T and B lymphocytes share many properties but also exhibit considerable differences. One critical distinction between the two cell types is that T cells don't secrete antibodies. In fact, T cell don't make antibodies at all. However, like B cells they have receptors that have constant and variable regions that derive from genes whose segments have been randomly rearranged during their development. Utilizing this mechanism, millions of T cell clones are generated, each bearing a different receptor. Because of the great diversity of binding sites in the T cell population, it would seem like T lymphocytes would be capable of recognizing many different molecules. Well, they do and they don't. T cells are specialists. They can't bind to molecules just floating in the blood. What's more, they're restricted to the kinds of molecules to which they can bind. They only (with a few exceptions) recognize small fragments of proteins. And only protein pieces that are properly "presented" to them, meaning that they only can bind peptides that are in the grasp of a special apparatus on the surface of another cell. I'll begin this post on cellular immunity with a short description of the gene that specify the proteins that act as the presenters, MHC I and MHC II. In the next post, I'll tackle the presentation mechanism itself.
MHC - Genes
I wrote briefly about the major histocompatibility complex in a previous post in connection with the natural killer cells of the innate immune system. Because the MHC plays a much bigger role in the workings of T cells, I'll expand upon my previous discussion here.
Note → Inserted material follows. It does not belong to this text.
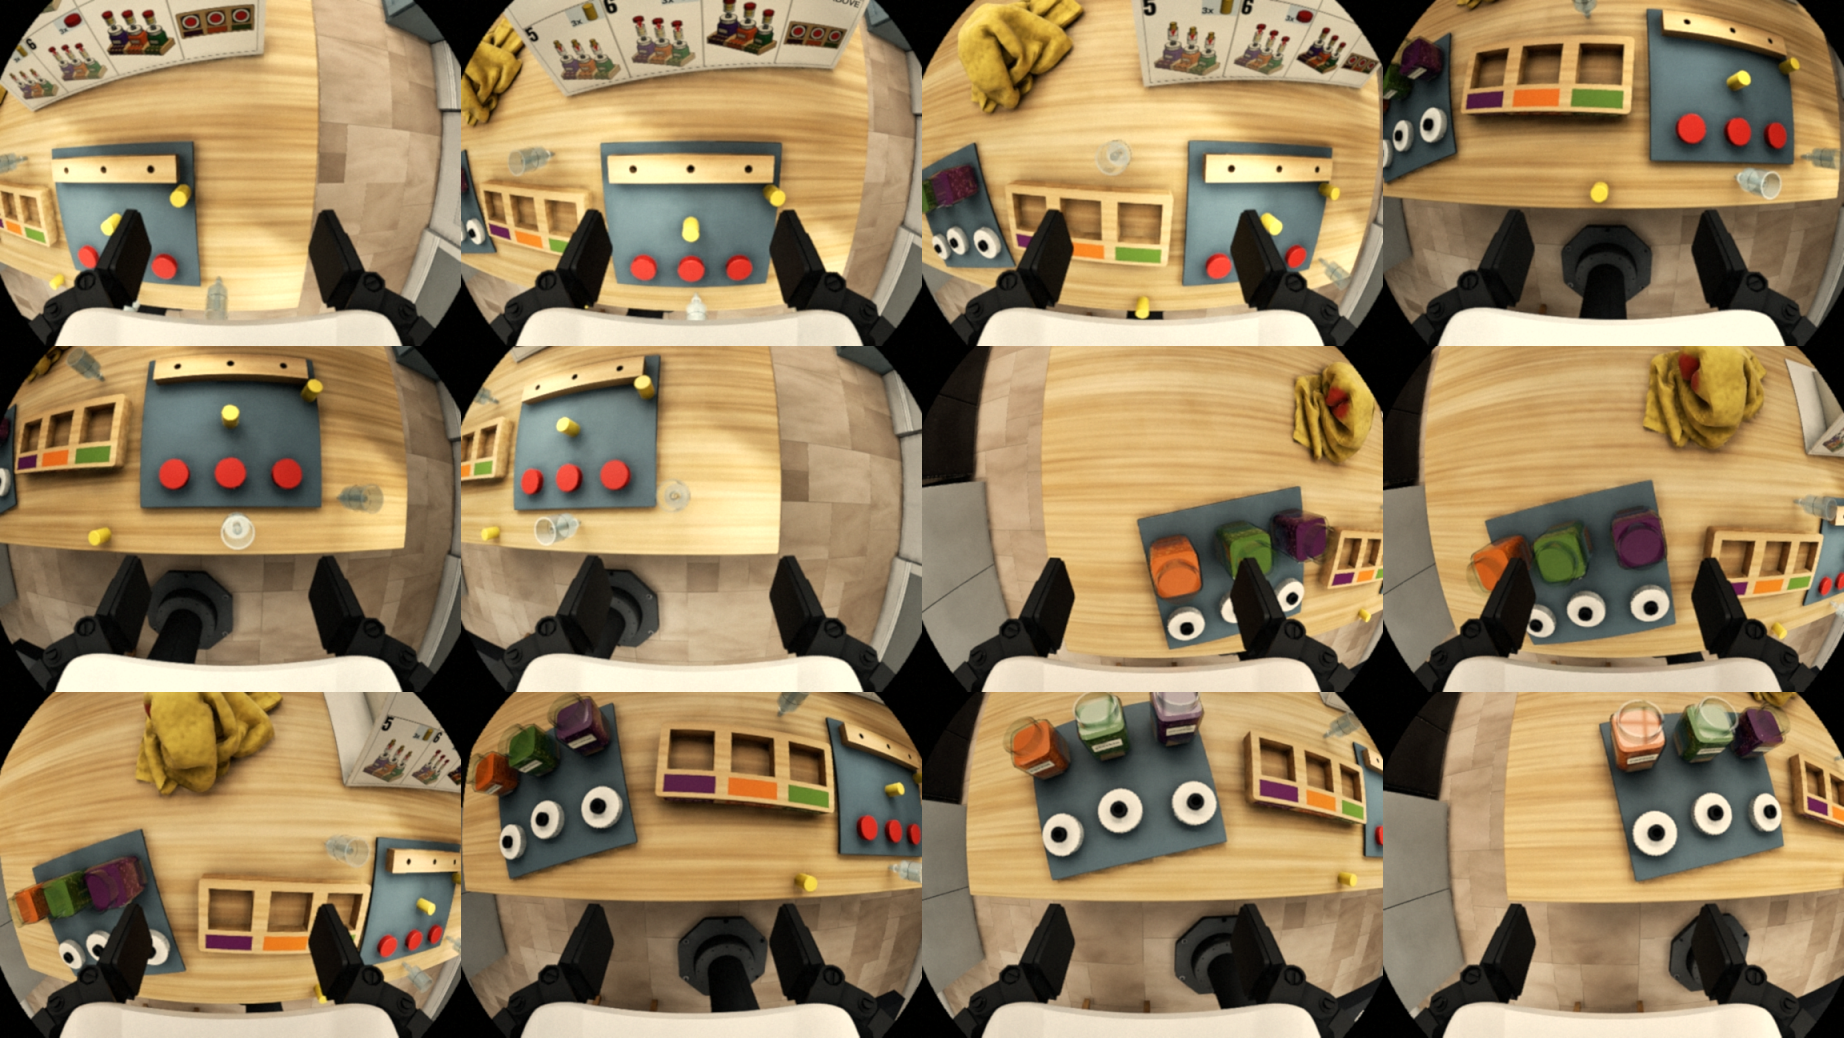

The MHC refers to two entities, and the distinction is not always clearly noted. First, there are the MHC proteins, a subject that I'll get into in the next post. And second, there is the region of the sixth human chromosome that codes for them - the major histocompatibility complex. As a geneticist, I was surprised to learn that the chromosomal MHC spans an enormous distance, some three million five hundred base pairs. That's nearly the size of an average bacterial genome! Located in this region are over 200 genes, about half having a known function in immunity (the role of many has not yet been determined). The location of the six MHC genes and several others are shown in the figure above. Notice that three of these genes specify the MHC I proteins (in blue), and three the MHC II's (in yellow).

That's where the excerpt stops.